世界はどこに向かうのか
~情報分析者の視点~

3年で北方領土返還・日ロ平和条約締結を

渡邊 芳雄(国際平和研究所所長)

 11月12日から18日を振り返ります。

 この間、次のような出来事がありました。
 安倍首相、ペンス副大統領と会談(11月13日)。ASEAN首脳会議開幕(11月14日)。日ロ首脳、平和条約交渉加速で「合意」(14日)。APEC首脳会議開幕(17日、18日まで)、などです。

 今回は、日ロ関係を扱います。
 安倍首相とプーチン大統領は11月14日、シンガポールで23回目の首脳会談を行いました。

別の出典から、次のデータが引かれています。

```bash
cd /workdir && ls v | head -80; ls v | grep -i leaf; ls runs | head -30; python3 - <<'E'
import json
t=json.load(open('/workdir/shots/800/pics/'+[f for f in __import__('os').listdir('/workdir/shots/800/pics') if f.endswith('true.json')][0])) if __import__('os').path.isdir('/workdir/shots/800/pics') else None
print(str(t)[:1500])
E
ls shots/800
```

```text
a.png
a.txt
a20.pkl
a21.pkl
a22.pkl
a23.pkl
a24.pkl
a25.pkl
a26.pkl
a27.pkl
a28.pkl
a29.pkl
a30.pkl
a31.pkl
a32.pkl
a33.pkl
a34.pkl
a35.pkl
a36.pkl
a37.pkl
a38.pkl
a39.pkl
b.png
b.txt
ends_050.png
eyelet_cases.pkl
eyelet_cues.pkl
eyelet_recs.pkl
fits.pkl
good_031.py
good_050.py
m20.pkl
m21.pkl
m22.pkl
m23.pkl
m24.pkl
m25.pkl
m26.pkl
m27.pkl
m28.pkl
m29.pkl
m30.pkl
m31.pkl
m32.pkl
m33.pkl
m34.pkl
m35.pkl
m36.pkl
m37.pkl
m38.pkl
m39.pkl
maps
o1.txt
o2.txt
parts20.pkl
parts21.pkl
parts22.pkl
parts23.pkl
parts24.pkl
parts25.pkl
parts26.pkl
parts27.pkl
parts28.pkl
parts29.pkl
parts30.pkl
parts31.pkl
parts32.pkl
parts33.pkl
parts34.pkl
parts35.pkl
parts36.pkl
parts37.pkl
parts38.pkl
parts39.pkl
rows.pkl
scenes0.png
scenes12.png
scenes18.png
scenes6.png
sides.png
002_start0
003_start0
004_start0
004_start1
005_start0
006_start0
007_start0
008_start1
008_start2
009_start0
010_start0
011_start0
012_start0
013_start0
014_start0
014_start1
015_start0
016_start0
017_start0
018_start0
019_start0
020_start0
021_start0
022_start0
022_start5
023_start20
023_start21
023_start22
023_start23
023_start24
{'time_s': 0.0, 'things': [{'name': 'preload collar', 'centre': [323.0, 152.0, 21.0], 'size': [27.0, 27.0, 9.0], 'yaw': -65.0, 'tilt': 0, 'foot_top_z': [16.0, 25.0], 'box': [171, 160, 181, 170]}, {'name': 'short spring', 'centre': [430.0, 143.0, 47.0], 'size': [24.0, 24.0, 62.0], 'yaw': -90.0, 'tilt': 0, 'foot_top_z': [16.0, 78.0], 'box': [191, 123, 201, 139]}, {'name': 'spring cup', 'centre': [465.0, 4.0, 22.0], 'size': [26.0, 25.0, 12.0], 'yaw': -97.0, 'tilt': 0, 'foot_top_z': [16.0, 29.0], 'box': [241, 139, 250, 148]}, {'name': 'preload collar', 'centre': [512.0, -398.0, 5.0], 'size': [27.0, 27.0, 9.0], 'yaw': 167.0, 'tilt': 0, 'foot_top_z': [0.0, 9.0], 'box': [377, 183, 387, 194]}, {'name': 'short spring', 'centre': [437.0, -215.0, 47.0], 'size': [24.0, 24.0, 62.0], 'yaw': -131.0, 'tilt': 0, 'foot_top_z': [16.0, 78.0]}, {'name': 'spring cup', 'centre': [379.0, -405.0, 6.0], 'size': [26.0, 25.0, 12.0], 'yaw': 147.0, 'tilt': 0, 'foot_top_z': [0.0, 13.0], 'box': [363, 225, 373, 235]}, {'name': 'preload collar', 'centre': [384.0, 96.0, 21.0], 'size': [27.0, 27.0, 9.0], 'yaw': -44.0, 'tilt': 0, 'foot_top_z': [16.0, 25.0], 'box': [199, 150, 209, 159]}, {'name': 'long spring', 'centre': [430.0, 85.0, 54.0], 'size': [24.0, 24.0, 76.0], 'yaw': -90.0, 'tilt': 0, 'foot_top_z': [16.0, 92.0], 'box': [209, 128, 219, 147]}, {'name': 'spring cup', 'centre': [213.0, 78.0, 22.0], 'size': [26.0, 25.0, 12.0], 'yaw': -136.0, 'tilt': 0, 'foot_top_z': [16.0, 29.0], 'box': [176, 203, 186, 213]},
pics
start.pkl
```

そこで、今後3年以内に日ロ両国が、1956年の「日ソ共同宣言」を基礎にして平和条約を締結することを合意したのです。

 「56年宣言」の第9条には次のようにあります。
 <ソヴィエト社会主義共和国連邦は、・・・・・・、歯舞(はぼまい)群島及び色丹(しこたん)島を日本国に引き渡すことに同意する。ただしこれらの諸国とソヴィエト社会主義共和国連邦との間の平和条約が締結されたのちに現実に引き渡されるものとする>

 しかし1960年、岸信介首相(当時)が日米安保条約を改定したことで、ソ連は猛反発。その後ソ連は、領土問題は基本的に解決済みを主張し、日本は北方領土の即時・一括返還を要求して膠着(こうちゃく)状態に陥ってしまったのです。

 動き出したのは冷戦終焉(しゅうえん)後でした。1993年の東京宣言(四島を交渉対象に)、97年のクラスノヤルスク宣言(2000年までに平和条約の締結)、2001年のイルクーツク声明(「56年宣言」が交渉の出発点)、16年の四島での「共同経済活動」協議入り合意などが公表されました。

 このたびの合意は、「入り口論から出口論への転換」です。四島返還を「出口」に置いて、二島返還を先行させるのです。
 元島民の平均年齢は83歳。北方四島には1万数千人のロシア国民が居住しているという現実を踏まえてのリスクの伴う決断でした。

 立ちはだかる「壁」があります。ロシアにとっては米軍の存在です。返還された北方領土に日米安保条約が適用されることによる懸念です。安倍氏は、日米安保に基づいて米軍基地を島に置くことはないと伝えていたことが分かっていますが、プーチン氏の揺さぶりも始まっています。「歯舞群島と色丹島の主権問題も今後の協議で」と述べているのです。

 今後、両首脳の詰めの協議が連続的に持たれていきます。11月30日からアルゼンチンで開催される20カ国・地域(G20)首脳会議と並行しての協議。来年1月に安倍氏が訪ロして協議。そして来年6月の大筋合意を目指します。

 安倍氏の戦略的決断を支持します。